Modeling

Introduction

We are providing help on ideas on how to use climate models to explore specific science questions that require more intensive analysis within the climate systems. These processes could be in the atmosphere, oceans, land or ice systems and also include biogeochemistry. Our goal is to work with interdisciplinary groups to provide “appropriate” models that will address your research needs. These models can range from traditional climate system models (e.g., atmosphere-only or coupled atmosphere-ocean-land models) to the most complicated Earth system models (e.g., fully coupled atmosphere, ocean, land, ice, vegetation, and biogeochemical systems models). We also use models with different levels of model complexity (e.g., a single column atmosphere-landSurface model or a zonal mean Earth System model) or with multiple configurations using different model components. To help you further, …

Current Models

  • Community Earth System Models (NCAR)
  • Single Column CESM
  • MIT MESM
  • and others

Descripton of Earth System Model research

Modeling the Earth System has multiple research areas that are now linked in the current era.

Numerical Earth System Models

In the first research area, we have the Earth System Models (ESMs). ESMs are numerical models that solve the set of coupled climate system equations that govern the dynamics of the atmosphere, ocean, land, ice, vegetation, and biogeochemical systems. At their core, these models are solving a discretized set of coupled partial differential equations and require the largest high performance computer (HPC) platforms to simulate the Earth system behavior over periods from seasons to decades to millenia. These Earth System Models provide outputs that represent possible states of the Earth which can be used to for many purposes. A few of these are: estimating the state of Earth’s climate responding to the industrial era anthropogenic forcings, estimating paleoclimates during prehistoric eras (e.g., past glacial periods, paleocene-eocene thermal optimum, snow-ball Earth conditions, and others), and investigating climate system processes to understand interactions across the different components. These numerical models are currently saved on remote data servers with include typically 100+ Petabytes of datafiles.
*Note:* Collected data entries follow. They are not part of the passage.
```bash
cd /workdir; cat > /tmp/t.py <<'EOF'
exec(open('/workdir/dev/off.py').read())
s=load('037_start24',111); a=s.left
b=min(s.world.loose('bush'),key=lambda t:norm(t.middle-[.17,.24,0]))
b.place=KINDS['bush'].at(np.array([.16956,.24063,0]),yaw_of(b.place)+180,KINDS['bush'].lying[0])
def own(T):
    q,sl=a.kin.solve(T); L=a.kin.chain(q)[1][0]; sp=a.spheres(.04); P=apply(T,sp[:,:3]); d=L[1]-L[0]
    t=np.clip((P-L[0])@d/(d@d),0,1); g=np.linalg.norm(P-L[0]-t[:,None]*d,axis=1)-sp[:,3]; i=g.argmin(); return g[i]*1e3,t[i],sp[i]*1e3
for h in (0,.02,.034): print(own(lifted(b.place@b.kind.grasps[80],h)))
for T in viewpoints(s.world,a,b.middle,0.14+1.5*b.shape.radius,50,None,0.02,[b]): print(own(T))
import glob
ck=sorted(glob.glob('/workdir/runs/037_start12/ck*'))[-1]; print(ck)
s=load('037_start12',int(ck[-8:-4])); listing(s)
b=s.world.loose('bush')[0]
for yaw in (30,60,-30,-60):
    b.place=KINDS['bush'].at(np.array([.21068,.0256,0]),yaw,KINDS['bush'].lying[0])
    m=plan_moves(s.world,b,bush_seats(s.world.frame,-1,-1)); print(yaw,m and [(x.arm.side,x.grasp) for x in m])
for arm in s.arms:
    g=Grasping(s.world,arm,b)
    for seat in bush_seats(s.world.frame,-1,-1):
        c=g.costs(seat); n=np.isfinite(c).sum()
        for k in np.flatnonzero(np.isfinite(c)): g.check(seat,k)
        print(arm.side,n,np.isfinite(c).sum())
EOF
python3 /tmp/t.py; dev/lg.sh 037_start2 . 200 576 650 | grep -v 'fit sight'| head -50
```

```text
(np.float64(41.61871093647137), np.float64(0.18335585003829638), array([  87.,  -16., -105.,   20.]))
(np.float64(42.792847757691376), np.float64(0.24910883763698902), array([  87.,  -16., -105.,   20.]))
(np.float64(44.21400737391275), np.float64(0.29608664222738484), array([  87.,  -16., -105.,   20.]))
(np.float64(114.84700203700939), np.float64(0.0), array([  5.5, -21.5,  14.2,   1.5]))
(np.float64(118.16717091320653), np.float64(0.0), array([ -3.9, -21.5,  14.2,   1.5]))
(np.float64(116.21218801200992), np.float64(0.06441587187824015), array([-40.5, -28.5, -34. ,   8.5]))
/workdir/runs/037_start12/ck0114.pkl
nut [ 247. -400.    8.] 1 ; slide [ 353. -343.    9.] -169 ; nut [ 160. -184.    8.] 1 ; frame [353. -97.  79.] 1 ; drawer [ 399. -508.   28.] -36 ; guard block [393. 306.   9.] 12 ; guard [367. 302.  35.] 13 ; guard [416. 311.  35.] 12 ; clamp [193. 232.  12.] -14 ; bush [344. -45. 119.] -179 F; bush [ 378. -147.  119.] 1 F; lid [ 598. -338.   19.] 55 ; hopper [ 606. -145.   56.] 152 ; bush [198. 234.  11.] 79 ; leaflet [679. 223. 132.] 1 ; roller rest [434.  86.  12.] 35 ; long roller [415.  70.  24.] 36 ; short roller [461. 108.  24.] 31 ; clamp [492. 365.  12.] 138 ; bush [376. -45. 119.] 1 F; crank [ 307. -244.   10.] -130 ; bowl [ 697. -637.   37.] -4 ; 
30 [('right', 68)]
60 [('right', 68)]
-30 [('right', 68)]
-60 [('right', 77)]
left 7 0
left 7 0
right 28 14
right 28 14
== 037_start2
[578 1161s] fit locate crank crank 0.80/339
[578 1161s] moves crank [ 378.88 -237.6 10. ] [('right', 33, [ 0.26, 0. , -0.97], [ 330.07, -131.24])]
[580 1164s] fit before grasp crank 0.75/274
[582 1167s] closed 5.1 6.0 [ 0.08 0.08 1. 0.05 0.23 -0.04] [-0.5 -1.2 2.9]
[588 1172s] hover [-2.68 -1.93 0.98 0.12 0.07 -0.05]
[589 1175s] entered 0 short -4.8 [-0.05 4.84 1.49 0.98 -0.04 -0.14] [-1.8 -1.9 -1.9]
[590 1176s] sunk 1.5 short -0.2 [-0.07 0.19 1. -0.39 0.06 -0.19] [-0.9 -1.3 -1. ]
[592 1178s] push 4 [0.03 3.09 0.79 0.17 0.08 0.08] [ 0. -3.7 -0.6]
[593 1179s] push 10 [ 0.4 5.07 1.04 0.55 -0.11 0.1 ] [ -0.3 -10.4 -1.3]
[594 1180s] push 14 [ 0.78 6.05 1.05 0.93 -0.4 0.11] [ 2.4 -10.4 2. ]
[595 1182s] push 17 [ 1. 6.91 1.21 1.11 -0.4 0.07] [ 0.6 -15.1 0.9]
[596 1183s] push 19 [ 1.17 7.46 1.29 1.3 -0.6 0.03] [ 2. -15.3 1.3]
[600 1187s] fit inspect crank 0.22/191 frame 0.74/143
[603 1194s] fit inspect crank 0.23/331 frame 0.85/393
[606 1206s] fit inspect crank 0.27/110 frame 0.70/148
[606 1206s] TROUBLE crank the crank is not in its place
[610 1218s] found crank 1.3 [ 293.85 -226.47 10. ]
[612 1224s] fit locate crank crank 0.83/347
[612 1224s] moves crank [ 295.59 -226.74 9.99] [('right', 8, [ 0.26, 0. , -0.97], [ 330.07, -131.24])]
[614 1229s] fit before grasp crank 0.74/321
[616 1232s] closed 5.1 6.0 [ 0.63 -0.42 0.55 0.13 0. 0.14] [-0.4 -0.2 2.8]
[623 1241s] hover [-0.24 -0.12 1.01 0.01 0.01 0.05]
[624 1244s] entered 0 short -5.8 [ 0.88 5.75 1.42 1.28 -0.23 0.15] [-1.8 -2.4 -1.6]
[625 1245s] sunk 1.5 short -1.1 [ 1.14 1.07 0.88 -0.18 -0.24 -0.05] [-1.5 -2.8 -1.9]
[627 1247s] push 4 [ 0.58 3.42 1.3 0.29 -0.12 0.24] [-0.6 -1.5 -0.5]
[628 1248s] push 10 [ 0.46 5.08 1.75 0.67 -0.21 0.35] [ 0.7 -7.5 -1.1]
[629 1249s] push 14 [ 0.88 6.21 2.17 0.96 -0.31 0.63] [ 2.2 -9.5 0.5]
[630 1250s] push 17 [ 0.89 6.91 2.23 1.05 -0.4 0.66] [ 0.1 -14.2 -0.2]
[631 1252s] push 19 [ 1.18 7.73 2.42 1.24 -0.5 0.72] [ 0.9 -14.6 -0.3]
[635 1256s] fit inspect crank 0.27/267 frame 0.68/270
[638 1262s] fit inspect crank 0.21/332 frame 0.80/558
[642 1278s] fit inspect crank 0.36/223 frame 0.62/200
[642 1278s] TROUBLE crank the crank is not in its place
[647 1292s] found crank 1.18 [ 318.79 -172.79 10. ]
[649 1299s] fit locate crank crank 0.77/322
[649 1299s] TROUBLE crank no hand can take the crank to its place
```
Statistical Earth System Models

In the second research area, we have statistical models. In climate research, at least two classes of statistical models should be considered. One model class is used to perform state estimation; a second class is used for estimating predictions. The state estimation models are typically used to understand past data (e.g., model outputs or observational data) and to generate a statistics that represent possible states of the world for a given situation. As an example, we often define a climatological mean for a region and examine the distribution of deviations from that mean state. Together, the mean state and the deviations describe the observed data for a specific region. We can simplify it further by estimating the standard deviation statistic. If we consider future climate changes, we can also use this approach and predict the change in the mean or a change in the distribution of the deviations. Similarly, we could characterize the distributions of of extreme values to estimate how they have changed or will change in the future.

The second class of statistical models is statistical prediction models. For these models, we develop a statistical model that uses past data to predict a specific future event. Based on past data, the simplest statistical model would only use past observations to make predictions. In more sophisticated approaches, a statistical model will be trained using multiple data sets including historical observations as well as past numerical model outputs. As an example of this, we could use simulations of historical climate change from multiple models, compare them with past observations, and then base a prediction on those statistics. Another approach would be to compare model predictions against past climate and use data assimilation methods to calibrate predictive numerical model.